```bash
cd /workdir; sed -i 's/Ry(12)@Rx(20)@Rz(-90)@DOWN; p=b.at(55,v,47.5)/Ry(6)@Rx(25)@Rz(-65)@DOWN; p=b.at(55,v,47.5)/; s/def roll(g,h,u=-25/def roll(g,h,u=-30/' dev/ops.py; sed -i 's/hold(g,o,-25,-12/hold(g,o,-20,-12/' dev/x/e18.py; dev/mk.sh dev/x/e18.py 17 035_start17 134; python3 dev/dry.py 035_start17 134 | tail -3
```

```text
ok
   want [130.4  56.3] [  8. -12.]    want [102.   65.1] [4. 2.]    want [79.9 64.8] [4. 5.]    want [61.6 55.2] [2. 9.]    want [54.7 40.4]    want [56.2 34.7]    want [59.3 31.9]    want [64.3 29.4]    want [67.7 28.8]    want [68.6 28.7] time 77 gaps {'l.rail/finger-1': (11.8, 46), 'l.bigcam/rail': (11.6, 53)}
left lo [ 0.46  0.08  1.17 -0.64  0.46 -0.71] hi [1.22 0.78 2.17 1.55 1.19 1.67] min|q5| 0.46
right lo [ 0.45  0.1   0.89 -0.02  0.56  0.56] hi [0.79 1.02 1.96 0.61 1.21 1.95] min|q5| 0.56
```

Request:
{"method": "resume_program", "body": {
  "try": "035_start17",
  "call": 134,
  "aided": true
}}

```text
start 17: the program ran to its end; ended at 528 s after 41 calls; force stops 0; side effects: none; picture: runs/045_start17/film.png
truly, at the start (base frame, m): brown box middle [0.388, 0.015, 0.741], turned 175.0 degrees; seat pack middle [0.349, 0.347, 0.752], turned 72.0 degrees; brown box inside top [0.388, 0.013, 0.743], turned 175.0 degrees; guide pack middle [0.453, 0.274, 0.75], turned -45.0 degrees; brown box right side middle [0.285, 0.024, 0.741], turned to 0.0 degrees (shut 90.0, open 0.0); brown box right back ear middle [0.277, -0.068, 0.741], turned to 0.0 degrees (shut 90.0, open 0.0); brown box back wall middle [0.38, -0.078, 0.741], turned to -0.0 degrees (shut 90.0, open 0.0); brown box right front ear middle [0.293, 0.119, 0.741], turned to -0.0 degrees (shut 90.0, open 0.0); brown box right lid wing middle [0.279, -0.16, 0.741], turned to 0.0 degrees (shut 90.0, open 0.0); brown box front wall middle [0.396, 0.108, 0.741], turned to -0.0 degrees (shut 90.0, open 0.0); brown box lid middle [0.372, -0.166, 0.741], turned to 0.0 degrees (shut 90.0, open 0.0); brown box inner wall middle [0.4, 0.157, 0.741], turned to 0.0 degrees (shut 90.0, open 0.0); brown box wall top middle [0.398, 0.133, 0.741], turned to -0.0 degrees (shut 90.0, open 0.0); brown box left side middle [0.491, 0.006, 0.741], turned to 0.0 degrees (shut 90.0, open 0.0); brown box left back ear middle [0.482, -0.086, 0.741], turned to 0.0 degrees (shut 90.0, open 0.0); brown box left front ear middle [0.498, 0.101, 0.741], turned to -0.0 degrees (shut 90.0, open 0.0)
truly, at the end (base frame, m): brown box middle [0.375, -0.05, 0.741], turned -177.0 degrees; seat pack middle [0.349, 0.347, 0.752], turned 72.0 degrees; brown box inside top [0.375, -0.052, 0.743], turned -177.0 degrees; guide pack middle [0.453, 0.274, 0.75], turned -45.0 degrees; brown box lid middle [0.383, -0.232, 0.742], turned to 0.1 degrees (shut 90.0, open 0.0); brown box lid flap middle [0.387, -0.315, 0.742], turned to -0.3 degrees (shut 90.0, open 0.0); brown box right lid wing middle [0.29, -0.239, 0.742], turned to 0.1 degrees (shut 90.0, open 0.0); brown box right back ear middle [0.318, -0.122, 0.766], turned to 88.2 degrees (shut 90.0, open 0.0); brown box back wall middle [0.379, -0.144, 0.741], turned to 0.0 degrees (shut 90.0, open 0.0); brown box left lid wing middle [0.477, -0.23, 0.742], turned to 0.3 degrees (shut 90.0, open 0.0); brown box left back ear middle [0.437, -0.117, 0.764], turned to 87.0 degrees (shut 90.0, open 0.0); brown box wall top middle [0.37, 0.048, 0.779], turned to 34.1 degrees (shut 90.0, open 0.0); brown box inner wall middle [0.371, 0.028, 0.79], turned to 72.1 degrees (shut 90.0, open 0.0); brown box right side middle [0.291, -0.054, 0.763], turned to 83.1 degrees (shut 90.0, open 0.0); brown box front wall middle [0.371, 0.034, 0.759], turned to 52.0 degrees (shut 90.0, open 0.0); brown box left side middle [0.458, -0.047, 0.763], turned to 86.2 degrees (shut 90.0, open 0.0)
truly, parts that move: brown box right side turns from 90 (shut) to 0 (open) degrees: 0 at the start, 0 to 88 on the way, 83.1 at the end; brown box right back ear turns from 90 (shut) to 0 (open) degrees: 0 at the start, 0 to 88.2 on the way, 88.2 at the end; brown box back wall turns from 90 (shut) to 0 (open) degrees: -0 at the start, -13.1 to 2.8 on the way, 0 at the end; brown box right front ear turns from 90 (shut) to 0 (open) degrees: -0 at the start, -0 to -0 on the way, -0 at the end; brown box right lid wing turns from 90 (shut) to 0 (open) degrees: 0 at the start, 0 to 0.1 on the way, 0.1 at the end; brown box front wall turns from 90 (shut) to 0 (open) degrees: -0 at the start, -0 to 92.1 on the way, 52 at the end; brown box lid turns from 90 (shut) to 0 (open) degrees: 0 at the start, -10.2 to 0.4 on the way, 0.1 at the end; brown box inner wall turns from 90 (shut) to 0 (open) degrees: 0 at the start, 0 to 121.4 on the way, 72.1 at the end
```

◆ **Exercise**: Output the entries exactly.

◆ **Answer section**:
```bash
cd /workdir; sed -i 's/Ry(12)@Rx(20)@Rz(-90)@DOWN; p=b.at(55,v,47.5)/Ry(6)@Rx(25)@Rz(-65)@DOWN; p=b.at(55,v,47.5)/; s/def roll(g,h,u=-25/def roll(g,h,u=-30/' dev/ops.py; sed -i 's/hold(g,o,-25,-12/hold(g,o,-20,-12/' dev/x/e18.py; dev/mk.sh dev/x/e18.py 17 035_start17 134; python3 dev/dry.py 035_start17 134 | tail -3
```

```text
ok
   want [130.4  56.3] [  8. -12.]    want [102.   65.1] [4. 2.]    want [79.9 64.8] [4. 5.]    want [61.6 55.2] [2. 9.]    want [54.7 40.4]    want [56.2 34.7]    want [59.3 31.9]    want [64.3 29.4]    want [67.7 28.8]    want [68.6 28.7] time 77 gaps {'l.rail/finger-1': (11.8, 46), 'l.bigcam/rail': (11.6, 53)}
left lo [ 0.46  0.08  1.17 -0.64  0.46 -0.71] hi [1.22 0.78 2.17 1.55 1.19 1.67] min|q5| 0.46
right lo [ 0.45  0.1   0.89 -0.02  0.56  0.56] hi [0.79 1.02 1.96 0.61 1.21 1.95] min|q5| 0.56
```

Request:
{"method": "resume_program", "body": {
  "try": "035_start17",
  "call": 134,
  "aided": true
}}

```text
start 17: the program ran to its end; ended at 528 s after 41 calls; force stops 0; side effects: none; picture: runs/045_start17/film.png
truly, at the start (base frame, m): brown box middle [0.388, 0.015, 0.741], turned 175.0 degrees; seat pack middle [0.349, 0.347, 0.752], turned 72.0 degrees; brown box inside top [0.388, 0.013, 0.743], turned 175.0 degrees; guide pack middle [0.453, 0.274, 0.75], turned -45.0 degrees; brown box right side middle [0.285, 0.024, 0.741], turned to 0.0 degrees (shut 90.0, open 0.0); brown box right back ear middle [0.277, -0.068, 0.741], turned to 0.0 degrees (shut 90.0, open 0.0); brown box back wall middle [0.38, -0.078, 0.741], turned to -0.0 degrees (shut 90.0, open 0.0); brown box right front ear middle [0.293, 0.119, 0.741], turned to -0.0 degrees (shut 90.0, open 0.0); brown box right lid wing middle [0.279, -0.16, 0.741], turned to 0.0 degrees (shut 90.0, open 0.0); brown box front wall middle [0.396, 0.108, 0.741], turned to -0.0 degrees (shut 90.0, open 0.0); brown box lid middle [0.372, -0.166, 0.741], turned to 0.0 degrees (shut 90.0, open 0.0); brown box inner wall middle [0.4, 0.157, 0.741], turned to 0.0 degrees (shut 90.0, open 0.0); brown box wall top middle [0.398, 0.133, 0.741], turned to -0.0 degrees (shut 90.0, open 0.0); brown box left side middle [0.491, 0.006, 0.741], turned to 0.0 degrees (shut 90.0, open 0.0); brown box left back ear middle [0.482, -0.086, 0.741], turned to 0.0 degrees (shut 90.0, open 0.0); brown box left front ear middle [0.498, 0.101, 0.741], turned to -0.0 degrees (shut 90.0, open 0.0)
truly, at the end (base frame, m): brown box middle [0.375, -0.05, 0.741], turned -177.0 degrees; seat pack middle [0.349, 0.347, 0.752], turned 72.0 degrees; brown box inside top [0.375, -0.052, 0.743], turned -177.0 degrees; guide pack middle [0.453, 0.274, 0.75], turned -45.0 degrees; brown box lid middle [0.383, -0.232, 0.742], turned to 0.1 degrees (shut 90.0, open 0.0); brown box lid flap middle [0.387, -0.315, 0.742], turned to -0.3 degrees (shut 90.0, open 0.0); brown box right lid wing middle [0.29, -0.239, 0.742], turned to 0.1 degrees (shut 90.0, open 0.0); brown box right back ear middle [0.318, -0.122, 0.766], turned to 88.2 degrees (shut 90.0, open 0.0); brown box back wall middle [0.379, -0.144, 0.741], turned to 0.0 degrees (shut 90.0, open 0.0); brown box left lid wing middle [0.477, -0.23, 0.742], turned to 0.3 degrees (shut 90.0, open 0.0); brown box left back ear middle [0.437, -0.117, 0.764], turned to 87.0 degrees (shut 90.0, open 0.0); brown box wall top middle [0.37, 0.048, 0.779], turned to 34.1 degrees (shut 90.0, open 0.0); brown box inner wall middle [0.371, 0.028, 0.79], turned to 72.1 degrees (shut 90.0, open 0.0); brown box right side middle [0.291, -0.054, 0.763], turned to 83.1 degrees (shut 90.0, open 0.0); brown box front wall middle [0.371, 0.034, 0.759], turned to 52.0 degrees (shut 90.0, open 0.0); brown box left side middle [0.458, -0.047, 0.763], turned to 86.2 degrees (shut 90.0, open 0.0)
truly, parts that move: brown box right side turns from 90 (shut) to 0 (open) degrees: 0 at the start, 0 to 88 on the way, 83.1 at the end; brown box right back ear turns from 90 (shut) to 0 (open) degrees: 0 at the start, 0 to 88.2 on the way, 88.2 at the end; brown box back wall turns from 90 (shut) to 0 (open) degrees: -0 at the start, -13.1 to 2.8 on the way, 0 at the end; brown box right front ear turns from 90 (shut) to 0 (open) degrees: -0 at the start, -0 to -0 on the way, -0 at the end; brown box right lid wing turns from 90 (shut) to 0 (open) degrees: 0 at the start, 0 to 0.1 on the way, 0.1 at the end; brown box front wall turns from 90 (shut) to 0 (open) degrees: -0 at the start, -0 to 92.1 on the way, 52 at the end; brown box lid turns from 90 (shut) to 0 (open) degrees: 0 at the start, -10.2 to 0.4 on the way, 0.1 at the end; brown box inner wall turns from 90 (shut) to 0 (open) degrees: 0 at the start, 0 to 121.4 on the way, 72.1 at the end
```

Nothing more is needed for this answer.